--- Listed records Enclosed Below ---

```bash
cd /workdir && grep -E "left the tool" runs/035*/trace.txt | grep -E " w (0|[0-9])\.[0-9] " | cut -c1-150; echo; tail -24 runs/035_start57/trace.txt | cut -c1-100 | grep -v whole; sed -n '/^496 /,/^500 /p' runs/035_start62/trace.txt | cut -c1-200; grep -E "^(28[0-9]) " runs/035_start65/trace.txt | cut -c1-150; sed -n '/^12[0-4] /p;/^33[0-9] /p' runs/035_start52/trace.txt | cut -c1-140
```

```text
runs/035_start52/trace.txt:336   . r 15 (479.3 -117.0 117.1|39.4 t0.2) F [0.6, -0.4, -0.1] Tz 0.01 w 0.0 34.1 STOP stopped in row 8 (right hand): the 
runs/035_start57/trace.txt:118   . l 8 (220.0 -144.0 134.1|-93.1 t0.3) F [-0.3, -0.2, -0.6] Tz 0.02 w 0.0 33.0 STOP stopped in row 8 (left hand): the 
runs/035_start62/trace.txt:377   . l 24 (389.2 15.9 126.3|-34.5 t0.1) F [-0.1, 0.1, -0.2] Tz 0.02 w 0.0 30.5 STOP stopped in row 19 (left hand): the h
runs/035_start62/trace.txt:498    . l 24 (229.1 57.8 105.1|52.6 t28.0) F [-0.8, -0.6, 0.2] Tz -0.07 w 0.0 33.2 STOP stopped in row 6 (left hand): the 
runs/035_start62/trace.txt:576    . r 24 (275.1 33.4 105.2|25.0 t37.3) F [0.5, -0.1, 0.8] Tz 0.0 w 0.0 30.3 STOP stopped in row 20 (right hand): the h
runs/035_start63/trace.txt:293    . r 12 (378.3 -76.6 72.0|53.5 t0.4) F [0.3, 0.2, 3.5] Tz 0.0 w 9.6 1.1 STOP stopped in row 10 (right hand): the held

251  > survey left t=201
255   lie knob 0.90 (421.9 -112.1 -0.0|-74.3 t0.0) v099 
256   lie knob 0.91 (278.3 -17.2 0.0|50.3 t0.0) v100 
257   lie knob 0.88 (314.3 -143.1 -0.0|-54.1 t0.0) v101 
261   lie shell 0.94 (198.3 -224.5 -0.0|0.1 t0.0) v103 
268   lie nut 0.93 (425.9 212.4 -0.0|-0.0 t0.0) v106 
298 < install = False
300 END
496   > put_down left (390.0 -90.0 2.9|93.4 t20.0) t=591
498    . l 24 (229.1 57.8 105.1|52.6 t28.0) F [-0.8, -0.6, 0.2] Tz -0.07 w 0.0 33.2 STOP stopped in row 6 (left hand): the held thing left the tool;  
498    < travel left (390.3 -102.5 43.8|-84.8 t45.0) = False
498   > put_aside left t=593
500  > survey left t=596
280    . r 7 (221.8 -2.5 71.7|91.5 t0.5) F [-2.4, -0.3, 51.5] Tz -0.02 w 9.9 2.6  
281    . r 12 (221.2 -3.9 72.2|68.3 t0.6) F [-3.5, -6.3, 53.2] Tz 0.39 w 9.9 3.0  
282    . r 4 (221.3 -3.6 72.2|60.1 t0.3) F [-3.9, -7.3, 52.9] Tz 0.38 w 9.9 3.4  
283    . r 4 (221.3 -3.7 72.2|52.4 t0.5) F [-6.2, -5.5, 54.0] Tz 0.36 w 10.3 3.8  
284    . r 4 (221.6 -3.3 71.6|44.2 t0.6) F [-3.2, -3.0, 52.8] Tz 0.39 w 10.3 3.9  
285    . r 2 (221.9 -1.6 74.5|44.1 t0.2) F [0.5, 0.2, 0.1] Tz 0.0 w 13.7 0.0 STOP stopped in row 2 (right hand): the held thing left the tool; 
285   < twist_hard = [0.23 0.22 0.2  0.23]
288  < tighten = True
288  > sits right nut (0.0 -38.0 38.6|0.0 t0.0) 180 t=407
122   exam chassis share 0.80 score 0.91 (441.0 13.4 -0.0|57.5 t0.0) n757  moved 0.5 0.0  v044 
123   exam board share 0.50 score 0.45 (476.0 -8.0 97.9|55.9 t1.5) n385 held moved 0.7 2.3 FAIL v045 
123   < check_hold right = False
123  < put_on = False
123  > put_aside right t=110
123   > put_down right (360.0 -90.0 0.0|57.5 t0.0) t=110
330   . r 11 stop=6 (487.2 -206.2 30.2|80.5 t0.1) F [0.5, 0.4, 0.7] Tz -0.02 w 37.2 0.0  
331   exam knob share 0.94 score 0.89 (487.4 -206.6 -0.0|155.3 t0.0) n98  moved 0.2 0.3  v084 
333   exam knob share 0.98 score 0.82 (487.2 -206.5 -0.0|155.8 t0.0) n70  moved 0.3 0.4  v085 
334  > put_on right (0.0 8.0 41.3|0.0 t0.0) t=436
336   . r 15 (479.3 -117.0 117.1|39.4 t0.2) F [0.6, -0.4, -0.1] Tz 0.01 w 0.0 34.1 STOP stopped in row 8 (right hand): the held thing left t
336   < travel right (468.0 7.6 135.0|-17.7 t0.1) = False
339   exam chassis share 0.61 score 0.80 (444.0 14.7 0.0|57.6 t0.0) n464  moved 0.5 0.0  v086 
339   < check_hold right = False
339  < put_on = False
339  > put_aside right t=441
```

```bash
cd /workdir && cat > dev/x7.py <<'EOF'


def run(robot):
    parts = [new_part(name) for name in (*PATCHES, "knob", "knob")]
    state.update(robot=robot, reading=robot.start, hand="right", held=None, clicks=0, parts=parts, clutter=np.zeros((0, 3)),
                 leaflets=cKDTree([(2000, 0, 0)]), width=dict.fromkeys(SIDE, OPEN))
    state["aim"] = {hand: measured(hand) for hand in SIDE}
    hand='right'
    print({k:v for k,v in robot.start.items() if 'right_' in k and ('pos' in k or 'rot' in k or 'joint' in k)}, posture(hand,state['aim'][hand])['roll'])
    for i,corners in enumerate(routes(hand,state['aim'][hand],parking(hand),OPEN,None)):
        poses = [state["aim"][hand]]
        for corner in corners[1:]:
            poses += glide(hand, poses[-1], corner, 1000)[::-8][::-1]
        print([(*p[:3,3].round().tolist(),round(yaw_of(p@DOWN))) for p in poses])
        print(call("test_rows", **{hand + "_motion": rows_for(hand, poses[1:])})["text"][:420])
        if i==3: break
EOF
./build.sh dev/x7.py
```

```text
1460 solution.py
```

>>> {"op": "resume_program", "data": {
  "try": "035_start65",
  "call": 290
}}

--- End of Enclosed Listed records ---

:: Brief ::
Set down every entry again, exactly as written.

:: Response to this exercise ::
```bash
cd /workdir && grep -E "left the tool" runs/035*/trace.txt | grep -E " w (0|[0-9])\.[0-9] " | cut -c1-150; echo; tail -24 runs/035_start57/trace.txt | cut -c1-100 | grep -v whole; sed -n '/^496 /,/^500 /p' runs/035_start62/trace.txt | cut -c1-200; grep -E "^(28[0-9]) " runs/035_start65/trace.txt | cut -c1-150; sed -n '/^12[0-4] /p;/^33[0-9] /p' runs/035_start52/trace.txt | cut -c1-140
```

```text
runs/035_start52/trace.txt:336   . r 15 (479.3 -117.0 117.1|39.4 t0.2) F [0.6, -0.4, -0.1] Tz 0.01 w 0.0 34.1 STOP stopped in row 8 (right hand): the 
runs/035_start57/trace.txt:118   . l 8 (220.0 -144.0 134.1|-93.1 t0.3) F [-0.3, -0.2, -0.6] Tz 0.02 w 0.0 33.0 STOP stopped in row 8 (left hand): the 
runs/035_start62/trace.txt:377   . l 24 (389.2 15.9 126.3|-34.5 t0.1) F [-0.1, 0.1, -0.2] Tz 0.02 w 0.0 30.5 STOP stopped in row 19 (left hand): the h
runs/035_start62/trace.txt:498    . l 24 (229.1 57.8 105.1|52.6 t28.0) F [-0.8, -0.6, 0.2] Tz -0.07 w 0.0 33.2 STOP stopped in row 6 (left hand): the 
runs/035_start62/trace.txt:576    . r 24 (275.1 33.4 105.2|25.0 t37.3) F [0.5, -0.1, 0.8] Tz 0.0 w 0.0 30.3 STOP stopped in row 20 (right hand): the h
runs/035_start63/trace.txt:293    . r 12 (378.3 -76.6 72.0|53.5 t0.4) F [0.3, 0.2, 3.5] Tz 0.0 w 9.6 1.1 STOP stopped in row 10 (right hand): the held

251  > survey left t=201
255   lie knob 0.90 (421.9 -112.1 -0.0|-74.3 t0.0) v099 
256   lie knob 0.91 (278.3 -17.2 0.0|50.3 t0.0) v100 
257   lie knob 0.88 (314.3 -143.1 -0.0|-54.1 t0.0) v101 
261   lie shell 0.94 (198.3 -224.5 -0.0|0.1 t0.0) v103 
268   lie nut 0.93 (425.9 212.4 -0.0|-0.0 t0.0) v106 
298 < install = False
300 END
496   > put_down left (390.0 -90.0 2.9|93.4 t20.0) t=591
498    . l 24 (229.1 57.8 105.1|52.6 t28.0) F [-0.8, -0.6, 0.2] Tz -0.07 w 0.0 33.2 STOP stopped in row 6 (left hand): the held thing left the tool;  
498    < travel left (390.3 -102.5 43.8|-84.8 t45.0) = False
498   > put_aside left t=593
500  > survey left t=596
280    . r 7 (221.8 -2.5 71.7|91.5 t0.5) F [-2.4, -0.3, 51.5] Tz -0.02 w 9.9 2.6  
281    . r 12 (221.2 -3.9 72.2|68.3 t0.6) F [-3.5, -6.3, 53.2] Tz 0.39 w 9.9 3.0  
282    . r 4 (221.3 -3.6 72.2|60.1 t0.3) F [-3.9, -7.3, 52.9] Tz 0.38 w 9.9 3.4  
283    . r 4 (221.3 -3.7 72.2|52.4 t0.5) F [-6.2, -5.5, 54.0] Tz 0.36 w 10.3 3.8  
284    . r 4 (221.6 -3.3 71.6|44.2 t0.6) F [-3.2, -3.0, 52.8] Tz 0.39 w 10.3 3.9  
285    . r 2 (221.9 -1.6 74.5|44.1 t0.2) F [0.5, 0.2, 0.1] Tz 0.0 w 13.7 0.0 STOP stopped in row 2 (right hand): the held thing left the tool; 
285   < twist_hard = [0.23 0.22 0.2  0.23]
288  < tighten = True
288  > sits right nut (0.0 -38.0 38.6|0.0 t0.0) 180 t=407
122   exam chassis share 0.80 score 0.91 (441.0 13.4 -0.0|57.5 t0.0) n757  moved 0.5 0.0  v044 
123   exam board share 0.50 score 0.45 (476.0 -8.0 97.9|55.9 t1.5) n385 held moved 0.7 2.3 FAIL v045 
123   < check_hold right = False
123  < put_on = False
123  > put_aside right t=110
123   > put_down right (360.0 -90.0 0.0|57.5 t0.0) t=110
330   . r 11 stop=6 (487.2 -206.2 30.2|80.5 t0.1) F [0.5, 0.4, 0.7] Tz -0.02 w 37.2 0.0  
331   exam knob share 0.94 score 0.89 (487.4 -206.6 -0.0|155.3 t0.0) n98  moved 0.2 0.3  v084 
333   exam knob share 0.98 score 0.82 (487.2 -206.5 -0.0|155.8 t0.0) n70  moved 0.3 0.4  v085 
334  > put_on right (0.0 8.0 41.3|0.0 t0.0) t=436
336   . r 15 (479.3 -117.0 117.1|39.4 t0.2) F [0.6, -0.4, -0.1] Tz 0.01 w 0.0 34.1 STOP stopped in row 8 (right hand): the held thing left t
336   < travel right (468.0 7.6 135.0|-17.7 t0.1) = False
339   exam chassis share 0.61 score 0.80 (444.0 14.7 0.0|57.6 t0.0) n464  moved 0.5 0.0  v086 
339   < check_hold right = False
339  < put_on = False
339  > put_aside right t=441
```

```bash
cd /workdir && cat > dev/x7.py <<'EOF'


def run(robot):
    parts = [new_part(name) for name in (*PATCHES, "knob", "knob")]
    state.update(robot=robot, reading=robot.start, hand="right", held=None, clicks=0, parts=parts, clutter=np.zeros((0, 3)),
                 leaflets=cKDTree([(2000, 0, 0)]), width=dict.fromkeys(SIDE, OPEN))
    state["aim"] = {hand: measured(hand) for hand in SIDE}
    hand='right'
    print({k:v for k,v in robot.start.items() if 'right_' in k and ('pos' in k or 'rot' in k or 'joint' in k)}, posture(hand,state['aim'][hand])['roll'])
    for i,corners in enumerate(routes(hand,state['aim'][hand],parking(hand),OPEN,None)):
        poses = [state["aim"][hand]]
        for corner in corners[1:]:
            poses += glide(hand, poses[-1], corner, 1000)[::-8][::-1]
        print([(*p[:3,3].round().tolist(),round(yaw_of(p@DOWN))) for p in poses])
        print(call("test_rows", **{hand + "_motion": rows_for(hand, poses[1:])})["text"][:420])
        if i==3: break
EOF
./build.sh dev/x7.py
```

```text
1460 solution.py
```

>>> {"op": "resume_program", "data": {
  "try": "035_start65",
  "call": 290
}}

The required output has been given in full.